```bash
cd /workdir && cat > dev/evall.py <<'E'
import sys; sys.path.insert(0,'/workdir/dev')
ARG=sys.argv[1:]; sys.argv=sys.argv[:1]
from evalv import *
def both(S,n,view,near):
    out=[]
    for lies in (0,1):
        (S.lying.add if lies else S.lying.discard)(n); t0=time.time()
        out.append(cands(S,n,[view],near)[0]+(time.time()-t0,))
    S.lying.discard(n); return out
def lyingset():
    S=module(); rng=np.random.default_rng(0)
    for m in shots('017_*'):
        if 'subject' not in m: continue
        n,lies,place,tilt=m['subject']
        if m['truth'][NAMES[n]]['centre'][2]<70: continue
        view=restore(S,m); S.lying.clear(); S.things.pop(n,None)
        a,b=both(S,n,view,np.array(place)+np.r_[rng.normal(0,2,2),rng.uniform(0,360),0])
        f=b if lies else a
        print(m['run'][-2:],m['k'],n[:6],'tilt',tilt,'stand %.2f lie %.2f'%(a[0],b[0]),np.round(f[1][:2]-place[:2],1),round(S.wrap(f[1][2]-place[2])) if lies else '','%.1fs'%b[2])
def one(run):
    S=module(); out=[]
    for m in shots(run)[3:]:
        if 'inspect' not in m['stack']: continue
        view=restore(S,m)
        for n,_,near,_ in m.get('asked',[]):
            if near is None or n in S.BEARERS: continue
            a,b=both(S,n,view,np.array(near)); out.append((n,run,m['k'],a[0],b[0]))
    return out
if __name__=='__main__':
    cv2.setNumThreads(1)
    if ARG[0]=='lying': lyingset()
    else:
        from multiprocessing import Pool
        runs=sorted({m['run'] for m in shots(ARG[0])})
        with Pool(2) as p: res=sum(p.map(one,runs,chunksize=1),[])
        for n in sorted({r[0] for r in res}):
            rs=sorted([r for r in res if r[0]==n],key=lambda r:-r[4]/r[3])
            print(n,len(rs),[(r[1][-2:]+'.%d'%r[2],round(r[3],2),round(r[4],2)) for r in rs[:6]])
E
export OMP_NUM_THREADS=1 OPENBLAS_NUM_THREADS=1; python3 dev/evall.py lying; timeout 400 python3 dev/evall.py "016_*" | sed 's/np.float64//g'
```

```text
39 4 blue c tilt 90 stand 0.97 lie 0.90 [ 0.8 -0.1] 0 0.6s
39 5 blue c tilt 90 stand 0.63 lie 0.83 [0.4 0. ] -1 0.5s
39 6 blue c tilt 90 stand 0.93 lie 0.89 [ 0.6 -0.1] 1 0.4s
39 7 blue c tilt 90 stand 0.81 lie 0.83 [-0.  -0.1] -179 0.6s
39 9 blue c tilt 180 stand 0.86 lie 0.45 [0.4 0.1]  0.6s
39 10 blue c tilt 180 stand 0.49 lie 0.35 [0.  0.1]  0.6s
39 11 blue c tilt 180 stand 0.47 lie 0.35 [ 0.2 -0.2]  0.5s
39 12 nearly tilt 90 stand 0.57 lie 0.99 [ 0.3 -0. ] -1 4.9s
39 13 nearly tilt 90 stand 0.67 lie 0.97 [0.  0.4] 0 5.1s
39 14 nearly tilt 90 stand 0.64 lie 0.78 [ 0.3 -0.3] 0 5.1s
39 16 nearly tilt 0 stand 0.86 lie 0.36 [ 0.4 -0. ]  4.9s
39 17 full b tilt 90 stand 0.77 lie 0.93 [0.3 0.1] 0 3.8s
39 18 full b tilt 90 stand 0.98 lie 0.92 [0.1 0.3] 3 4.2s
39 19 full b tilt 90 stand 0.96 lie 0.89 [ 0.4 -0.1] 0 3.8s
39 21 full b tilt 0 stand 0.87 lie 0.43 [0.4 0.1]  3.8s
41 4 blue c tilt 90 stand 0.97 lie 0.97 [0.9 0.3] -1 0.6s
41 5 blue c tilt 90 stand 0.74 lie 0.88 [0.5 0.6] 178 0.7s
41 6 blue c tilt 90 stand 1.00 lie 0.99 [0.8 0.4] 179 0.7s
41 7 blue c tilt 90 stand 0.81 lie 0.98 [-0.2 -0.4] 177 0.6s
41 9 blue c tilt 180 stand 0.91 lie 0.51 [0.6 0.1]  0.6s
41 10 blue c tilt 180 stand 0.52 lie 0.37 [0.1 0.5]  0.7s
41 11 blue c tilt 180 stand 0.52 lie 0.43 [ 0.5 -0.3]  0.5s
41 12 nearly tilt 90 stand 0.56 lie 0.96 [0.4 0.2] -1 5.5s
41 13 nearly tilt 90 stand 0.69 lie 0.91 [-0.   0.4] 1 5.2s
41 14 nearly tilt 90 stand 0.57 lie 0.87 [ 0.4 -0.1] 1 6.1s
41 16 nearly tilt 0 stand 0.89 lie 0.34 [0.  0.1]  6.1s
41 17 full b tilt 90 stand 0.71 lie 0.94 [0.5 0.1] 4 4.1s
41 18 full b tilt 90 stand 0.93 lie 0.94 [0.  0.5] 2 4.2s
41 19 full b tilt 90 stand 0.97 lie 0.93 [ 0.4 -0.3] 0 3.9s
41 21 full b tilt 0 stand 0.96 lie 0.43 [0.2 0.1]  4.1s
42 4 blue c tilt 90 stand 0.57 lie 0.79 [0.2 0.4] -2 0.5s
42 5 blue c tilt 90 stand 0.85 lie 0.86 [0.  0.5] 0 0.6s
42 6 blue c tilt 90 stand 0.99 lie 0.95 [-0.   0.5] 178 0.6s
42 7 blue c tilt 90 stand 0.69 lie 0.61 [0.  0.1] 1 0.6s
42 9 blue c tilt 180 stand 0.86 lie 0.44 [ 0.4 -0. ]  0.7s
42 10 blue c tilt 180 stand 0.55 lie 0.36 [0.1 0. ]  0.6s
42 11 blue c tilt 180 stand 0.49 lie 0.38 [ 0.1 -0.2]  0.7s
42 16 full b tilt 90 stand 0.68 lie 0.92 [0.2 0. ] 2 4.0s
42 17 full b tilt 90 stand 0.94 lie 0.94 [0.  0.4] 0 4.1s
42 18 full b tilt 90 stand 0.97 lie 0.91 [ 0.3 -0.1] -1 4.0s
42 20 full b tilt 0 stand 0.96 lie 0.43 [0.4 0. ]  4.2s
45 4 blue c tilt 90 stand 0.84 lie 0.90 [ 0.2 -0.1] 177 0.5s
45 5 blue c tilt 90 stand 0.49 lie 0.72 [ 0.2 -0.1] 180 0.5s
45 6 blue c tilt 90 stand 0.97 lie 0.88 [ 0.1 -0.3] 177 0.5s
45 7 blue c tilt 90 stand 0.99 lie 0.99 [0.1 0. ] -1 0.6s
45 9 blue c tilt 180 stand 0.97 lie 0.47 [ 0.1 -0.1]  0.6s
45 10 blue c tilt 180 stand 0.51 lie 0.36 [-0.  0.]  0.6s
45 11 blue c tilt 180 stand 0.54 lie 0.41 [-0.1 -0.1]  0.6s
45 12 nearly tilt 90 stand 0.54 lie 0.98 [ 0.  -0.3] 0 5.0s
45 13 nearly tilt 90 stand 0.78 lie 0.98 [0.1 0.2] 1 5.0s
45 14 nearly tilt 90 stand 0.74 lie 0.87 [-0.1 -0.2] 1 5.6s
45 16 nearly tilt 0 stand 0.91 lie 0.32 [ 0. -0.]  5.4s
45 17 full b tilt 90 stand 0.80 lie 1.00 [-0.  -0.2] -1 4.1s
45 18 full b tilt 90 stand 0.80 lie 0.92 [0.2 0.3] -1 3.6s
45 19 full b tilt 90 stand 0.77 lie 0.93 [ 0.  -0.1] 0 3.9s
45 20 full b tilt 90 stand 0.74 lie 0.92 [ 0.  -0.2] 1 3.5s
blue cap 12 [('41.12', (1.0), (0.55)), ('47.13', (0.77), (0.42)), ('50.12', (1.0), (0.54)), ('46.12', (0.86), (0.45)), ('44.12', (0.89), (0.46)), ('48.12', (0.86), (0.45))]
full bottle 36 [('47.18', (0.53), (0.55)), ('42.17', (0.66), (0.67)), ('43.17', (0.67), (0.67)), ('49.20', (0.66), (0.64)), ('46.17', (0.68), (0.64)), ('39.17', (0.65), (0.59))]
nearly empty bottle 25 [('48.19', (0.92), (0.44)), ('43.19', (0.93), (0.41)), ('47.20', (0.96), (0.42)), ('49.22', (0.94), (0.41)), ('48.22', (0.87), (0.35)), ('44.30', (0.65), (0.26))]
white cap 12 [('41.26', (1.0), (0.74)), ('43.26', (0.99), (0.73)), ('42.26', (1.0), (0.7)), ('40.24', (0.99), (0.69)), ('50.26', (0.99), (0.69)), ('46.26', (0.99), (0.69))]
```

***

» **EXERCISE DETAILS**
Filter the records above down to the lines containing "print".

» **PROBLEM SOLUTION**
        print(m['run'][-2:],m['k'],n[:6],'tilt',tilt,'stand %.2f lie %.2f'%(a[0],b[0]),np.round(f[1][:2]-place[:2],1),round(S.wrap(f[1][2]-place[2])) if lies else '','%.1fs'%b[2])
            print(n,len(rs),[(r[1][-2:]+'.%d'%r[2],round(r[3],2),round(r[4],2)) for r in rs[:6]])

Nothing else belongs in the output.